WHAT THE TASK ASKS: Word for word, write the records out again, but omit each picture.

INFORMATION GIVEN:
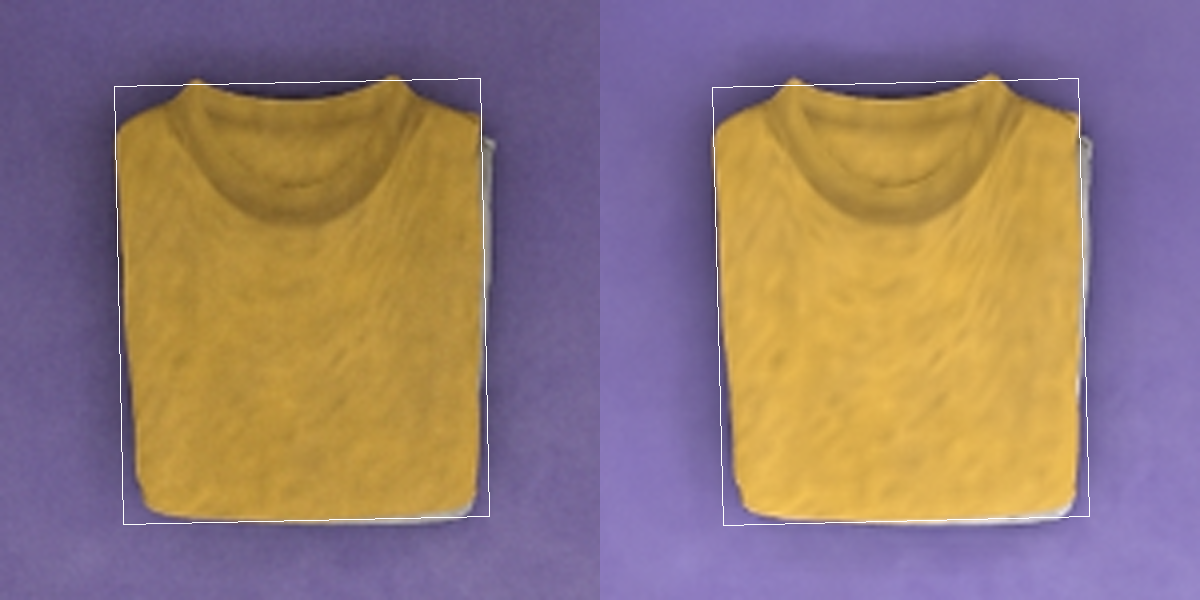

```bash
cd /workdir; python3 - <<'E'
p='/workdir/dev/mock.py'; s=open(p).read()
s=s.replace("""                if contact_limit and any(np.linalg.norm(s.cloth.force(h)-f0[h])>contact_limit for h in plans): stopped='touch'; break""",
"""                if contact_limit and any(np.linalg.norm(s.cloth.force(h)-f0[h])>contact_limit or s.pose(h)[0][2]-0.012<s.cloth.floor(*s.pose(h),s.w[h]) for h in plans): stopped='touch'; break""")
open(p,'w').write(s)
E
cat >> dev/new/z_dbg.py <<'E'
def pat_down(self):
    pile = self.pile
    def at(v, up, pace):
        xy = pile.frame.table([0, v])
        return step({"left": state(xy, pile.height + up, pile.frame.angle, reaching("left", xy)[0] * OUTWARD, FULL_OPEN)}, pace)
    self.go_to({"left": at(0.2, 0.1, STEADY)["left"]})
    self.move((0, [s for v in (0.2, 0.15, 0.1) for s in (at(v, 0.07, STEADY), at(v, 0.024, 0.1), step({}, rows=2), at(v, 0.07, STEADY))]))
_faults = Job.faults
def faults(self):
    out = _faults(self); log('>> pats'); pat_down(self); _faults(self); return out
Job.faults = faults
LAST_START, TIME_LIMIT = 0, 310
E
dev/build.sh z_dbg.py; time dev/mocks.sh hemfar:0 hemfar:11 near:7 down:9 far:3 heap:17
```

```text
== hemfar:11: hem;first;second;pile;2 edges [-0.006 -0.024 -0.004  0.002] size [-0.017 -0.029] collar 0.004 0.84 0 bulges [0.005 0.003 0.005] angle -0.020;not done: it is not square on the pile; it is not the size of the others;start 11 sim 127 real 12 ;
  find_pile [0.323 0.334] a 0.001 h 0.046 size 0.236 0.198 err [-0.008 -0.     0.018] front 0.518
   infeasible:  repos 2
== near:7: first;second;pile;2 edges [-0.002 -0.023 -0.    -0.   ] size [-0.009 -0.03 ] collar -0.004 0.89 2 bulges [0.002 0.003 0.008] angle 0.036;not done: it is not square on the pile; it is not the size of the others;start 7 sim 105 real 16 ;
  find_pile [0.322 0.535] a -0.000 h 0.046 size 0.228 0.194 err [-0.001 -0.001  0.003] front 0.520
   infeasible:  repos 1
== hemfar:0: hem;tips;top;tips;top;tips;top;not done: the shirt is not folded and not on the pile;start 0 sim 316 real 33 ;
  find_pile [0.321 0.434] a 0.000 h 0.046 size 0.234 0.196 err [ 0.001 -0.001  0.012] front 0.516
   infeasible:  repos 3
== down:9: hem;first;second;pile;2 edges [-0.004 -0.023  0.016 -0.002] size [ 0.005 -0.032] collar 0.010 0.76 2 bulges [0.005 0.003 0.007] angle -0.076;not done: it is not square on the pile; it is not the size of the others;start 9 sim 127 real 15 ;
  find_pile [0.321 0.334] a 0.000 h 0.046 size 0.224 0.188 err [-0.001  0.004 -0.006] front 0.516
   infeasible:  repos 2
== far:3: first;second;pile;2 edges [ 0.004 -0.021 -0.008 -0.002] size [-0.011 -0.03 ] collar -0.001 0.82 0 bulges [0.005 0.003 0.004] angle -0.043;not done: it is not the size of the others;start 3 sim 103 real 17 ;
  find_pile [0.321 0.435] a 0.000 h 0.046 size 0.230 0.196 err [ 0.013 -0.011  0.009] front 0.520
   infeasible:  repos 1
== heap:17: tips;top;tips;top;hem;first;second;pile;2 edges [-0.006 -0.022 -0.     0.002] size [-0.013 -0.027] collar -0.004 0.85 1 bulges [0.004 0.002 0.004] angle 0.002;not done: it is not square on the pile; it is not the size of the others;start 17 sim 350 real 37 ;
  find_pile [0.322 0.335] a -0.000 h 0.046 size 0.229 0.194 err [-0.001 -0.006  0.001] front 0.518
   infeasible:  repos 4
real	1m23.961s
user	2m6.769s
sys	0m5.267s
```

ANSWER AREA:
```bash
cd /workdir; python3 - <<'E'
p='/workdir/dev/mock.py'; s=open(p).read()
s=s.replace("""                if contact_limit and any(np.linalg.norm(s.cloth.force(h)-f0[h])>contact_limit for h in plans): stopped='touch'; break""",
"""                if contact_limit and any(np.linalg.norm(s.cloth.force(h)-f0[h])>contact_limit or s.pose(h)[0][2]-0.012<s.cloth.floor(*s.pose(h),s.w[h]) for h in plans): stopped='touch'; break""")
open(p,'w').write(s)
E
cat >> dev/new/z_dbg.py <<'E'
def pat_down(self):
    pile = self.pile
    def at(v, up, pace):
        xy = pile.frame.table([0, v])
        return step({"left": state(xy, pile.height + up, pile.frame.angle, reaching("left", xy)[0] * OUTWARD, FULL_OPEN)}, pace)
    self.go_to({"left": at(0.2, 0.1, STEADY)["left"]})
    self.move((0, [s for v in (0.2, 0.15, 0.1) for s in (at(v, 0.07, STEADY), at(v, 0.024, 0.1), step({}, rows=2), at(v, 0.07, STEADY))]))
_faults = Job.faults
def faults(self):
    out = _faults(self); log('>> pats'); pat_down(self); _faults(self); return out
Job.faults = faults
LAST_START, TIME_LIMIT = 0, 310
E
dev/build.sh z_dbg.py; time dev/mocks.sh hemfar:0 hemfar:11 near:7 down:9 far:3 heap:17
```

```text
== hemfar:11: hem;first;second;pile;2 edges [-0.006 -0.024 -0.004  0.002] size [-0.017 -0.029] collar 0.004 0.84 0 bulges [0.005 0.003 0.005] angle -0.020;not done: it is not square on the pile; it is not the size of the others;start 11 sim 127 real 12 ;
  find_pile [0.323 0.334] a 0.001 h 0.046 size 0.236 0.198 err [-0.008 -0.     0.018] front 0.518
   infeasible:  repos 2
== near:7: first;second;pile;2 edges [-0.002 -0.023 -0.    -0.   ] size [-0.009 -0.03 ] collar -0.004 0.89 2 bulges [0.002 0.003 0.008] angle 0.036;not done: it is not square on the pile; it is not the size of the others;start 7 sim 105 real 16 ;
  find_pile [0.322 0.535] a -0.000 h 0.046 size 0.228 0.194 err [-0.001 -0.001  0.003] front 0.520
   infeasible:  repos 1
== hemfar:0: hem;tips;top;tips;top;tips;top;not done: the shirt is not folded and not on the pile;start 0 sim 316 real 33 ;
  find_pile [0.321 0.434] a 0.000 h 0.046 size 0.234 0.196 err [ 0.001 -0.001  0.012] front 0.516
   infeasible:  repos 3
== down:9: hem;first;second;pile;2 edges [-0.004 -0.023  0.016 -0.002] size [ 0.005 -0.032] collar 0.010 0.76 2 bulges [0.005 0.003 0.007] angle -0.076;not done: it is not square on the pile; it is not the size of the others;start 9 sim 127 real 15 ;
  find_pile [0.321 0.334] a 0.000 h 0.046 size 0.224 0.188 err [-0.001  0.004 -0.006] front 0.516
   infeasible:  repos 2
== far:3: first;second;pile;2 edges [ 0.004 -0.021 -0.008 -0.002] size [-0.011 -0.03 ] collar -0.001 0.82 0 bulges [0.005 0.003 0.004] angle -0.043;not done: it is not the size of the others;start 3 sim 103 real 17 ;
  find_pile [0.321 0.435] a 0.000 h 0.046 size 0.230 0.196 err [ 0.013 -0.011  0.009] front 0.520
   infeasible:  repos 1
== heap:17: tips;top;tips;top;hem;first;second;pile;2 edges [-0.006 -0.022 -0.     0.002] size [-0.013 -0.027] collar -0.004 0.85 1 bulges [0.004 0.002 0.004] angle 0.002;not done: it is not square on the pile; it is not the size of the others;start 17 sim 350 real 37 ;
  find_pile [0.322 0.335] a -0.000 h 0.046 size 0.229 0.194 err [-0.001 -0.006  0.001] front 0.518
   infeasible:  repos 4
real	1m23.961s
user	2m6.769s
sys	0m5.267s
```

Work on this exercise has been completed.